The 2.5 gasoline at ₩41.85M opens the door for buyers who want the Pleos/Gleo tech ecosystem without the hybrid premium — a smart entry point for a tech-forward buyer who isn't primarily motivated by fuel economy.
Since 1986, the Grandeur has gone through seven generations and outlasted virtually every Korean sedan nameplate of its era. At its 2022 7th-gen debut, it re-entered the mainstream with a design so divisive it became iconic. This facelift doesn't chase that controversy — it refines it. The addition of Pleos and Gleo means the hardware evolution is matched, for the first time, by a software architecture worthy of the Grandeur name.
The Bigger Picture: SDV as Brand Strategy
Hyundai's official framing of The New Grandeur as a model that "embodies the values of the SDV and electrification era" isn't marketing language — it's a product roadmap signal. The Grandeur is the first domino. Pleos Connect and Gleo AI will follow down the lineup: the next-gen Tucson NX5, which we've already documented in spy shot form, is confirmed to carry both platforms. The Sonata, the Santa Fe, the EV lineup — the cascade is coming.
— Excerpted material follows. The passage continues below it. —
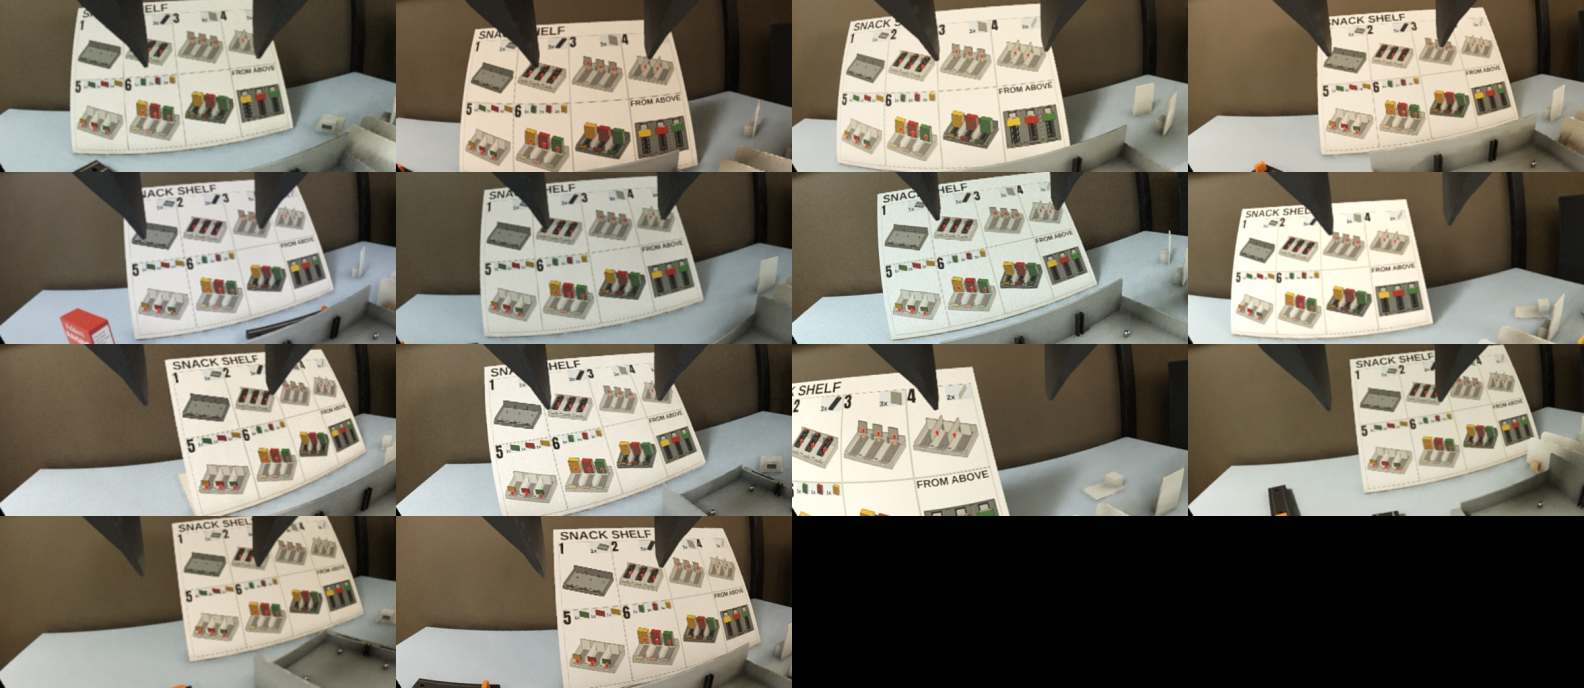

What Hyundai is doing with the Grandeur is what premium automakers do when they have genuine tech to deploy: they launch it on the most credible platform available to establish perception, then scale it across the portfolio. Apple didn't put Face ID in the iPhone SE first. Hyundai isn't putting AAOS in the Venue first. The Grandeur earns that introduction the right way — through 40 years of flagship authority.
"Pleos and Gleo didn't debut on the Grandeur by accident. Hyundai needed the most credible stage possible. This was always the plan."
— NYMAMMOTH STRATEGIC ANALYSISThe risk, as always with software-defined vehicles, is execution. AAOS integrations have been rocky at launch for other brands — update cycles that break features, voice recognition that struggles with regional language nuances, UI latency that undermines the premium feel. Hyundai's partnership with 42dot — which has deep software engineering resources — is reassuring. But the Grandeur buyer won't forgive a stuttering AI assistant or a 17-inch screen that needs a reboot. The stakes for flawless execution are proportionally high to the badge.
That's the only real question mark heading into real-world deployment. The hardware ambition is unambiguous. The design execution is solid. The pricing is calibrated. The legacy is undeniable. Now Gleo has to actually work.
We'll be watching the first owner reports closely. When Gleo talks, we'll be listening.